In what capacity does he demand that the President of the United
States should place himself? Is it a demand to deliver up these
people as property? No. Is it that they should deliver them to the
minister himself, as the representative of the Spanish government,
to be disposed of according to the laws of Spain ? No. It demands of
the Chief Magistrate of this nation that he should first turn
himself into a jailer, to keep these people safely, and then into a
tipstaff to take them away for trial among the slave traders of the
baracoons. Was ever such a demand made upon any government? He must
seize these people and keep them safely, and carry them, at the
expense of the United States, to another country to be tried for
their fires! Where in the law of nations there a warrant for such a
demand?
May it please your Honors—If the President of the United States had
arbitrary and unqualified power, he could not satisfy these demands.

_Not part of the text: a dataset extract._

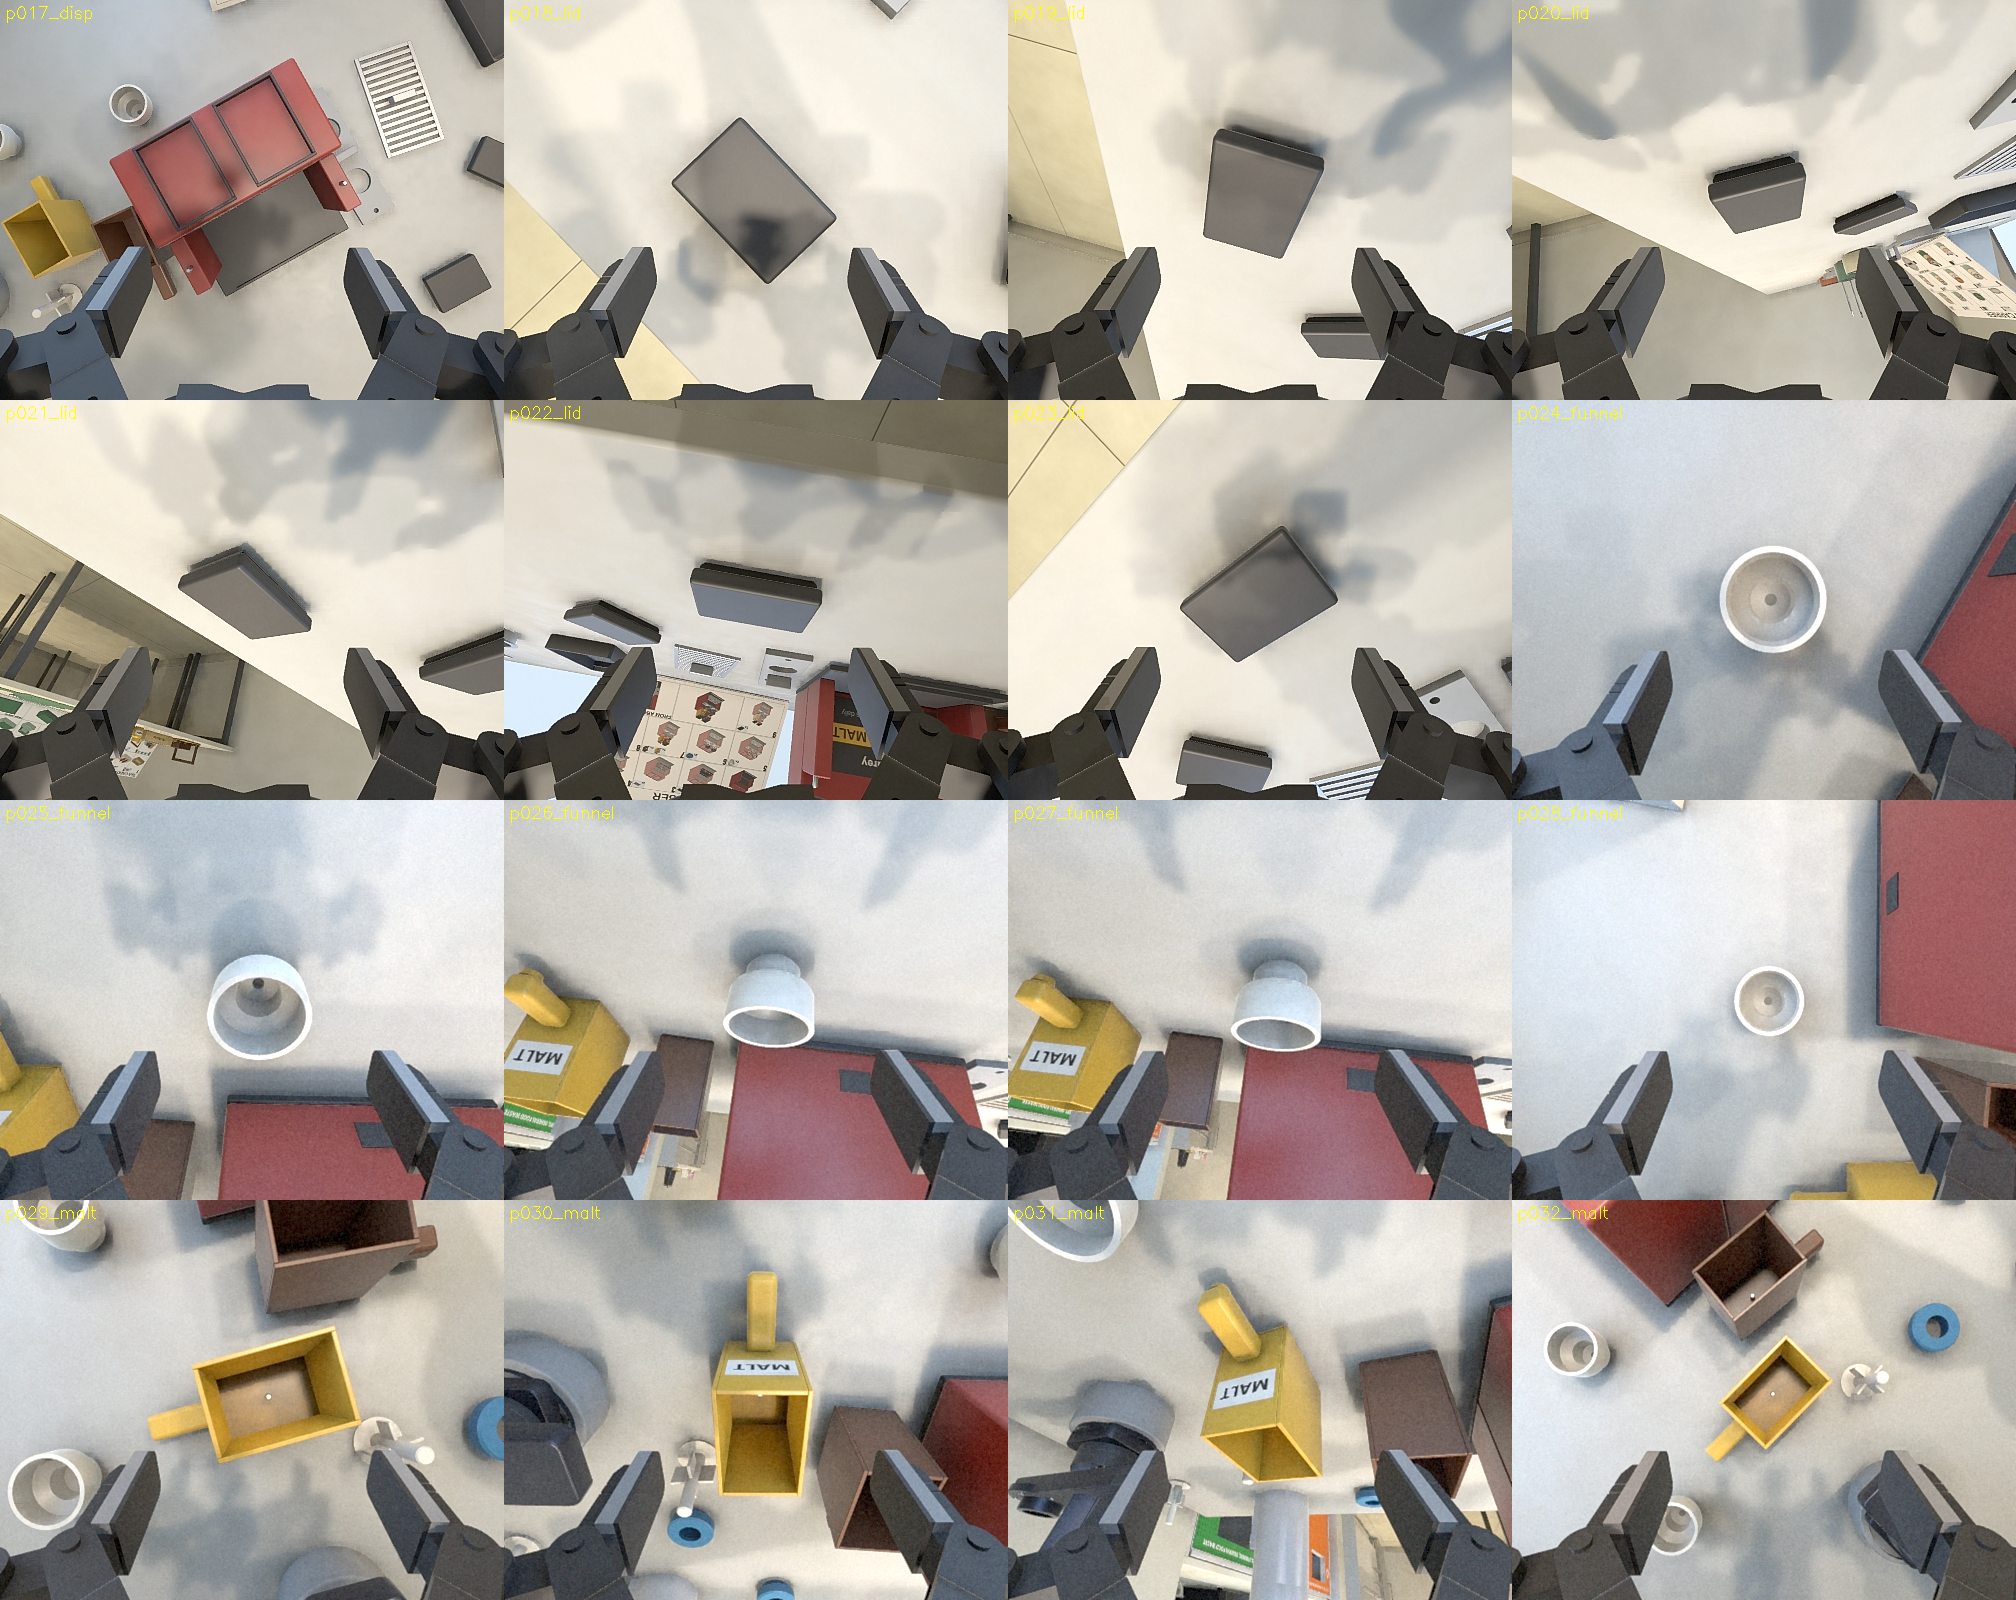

He must keep them as a jailer; he must then send them beyond seas to
be tried for their lives. I will not recur to the Declaration of
Independence—your Honors have it implanted in your hearts—but one of
the grievous charges brought against George III. was, that he had
made laws for sending men beyond areas for trial. That was one of
the most odious of those acts of tyranny which occasioned the
American revolution. The whole of the reasoning is not applicable to
this case, but I submit to your Honors that, if the President has
the power to do it in the case of Africans. and vend them beyond
seas for trial, he could do it by the same authority in the case of
American citizens. By a simple order to the marshal of the district,
he could just as well seize forty citizens of the United States, on
the demand of a foreign minister, and send them beyond seas for
trial before a foreign court. The Spanish minister farther demands—
"4th. That if, in consequence of the intervention of the authorities
of Connecticut, there should be any delay in the desired delivery of
the vessel and the slaves, the owners both of the former be
indemnified for the injury that may accrue to them."
Now, how are all these demands to be put together? First, he demands
that the United States shall keep them safely, and send them to
Cuba, all in a lump, the children as well as Cinque and Grabbo.
Next, he denies the power of our courts to take any cognizance of
the case. And finally, that the owners of the slaves shall be
indemnified for any injury they may sustain in their property. We
see in the whole of this transaction, a confusion of ideas and a
contradiction of positions from confounding together the two
capacities in which these people are attempted to be held. One
moment they are viewed as merchandise, and the next as persons. The
Spanish minister, the Secretary of State, and every one who has had
anything to do with the case, all have run into these absurdities.
These demands are utterly inconsistent. First, they are demanded as
persons, as the subjects of Spain, to be delivered up as criminals,
to be tried for their lives, and liable to be executed on the
gibbet. Then they are demanded as chattels, the same as so many bags
of coffee, or bales of cotton, belonging to owners, who have a right
to be indemnified for any injury to their property.
I now ask if there is, in any one or in all those specifications,
that demand which the Secretary of State avers the Spanish Minister
had made, and which is the basis of the whole proceeding in this
case on the part of the Executive.
The letter of the Secretary, which is the foundation of the whole
proceeding of the District Attorney, in making the United States a
party, on the ground of a demand by the Spanish Minister for the
delivery of these people as property, " says the thing that is not."
The letter proceeds.
"In support of these claims, the undersigned invokes the law of
nations, the stipulations of existing treaties, and those good
feelings"—[good feelings, indeed, he might well say' where all the
feelings were in favor of his demand]—" so necessary to the
maintenance of the friendly relations that subsist between the two
countries, and are so interesting to both.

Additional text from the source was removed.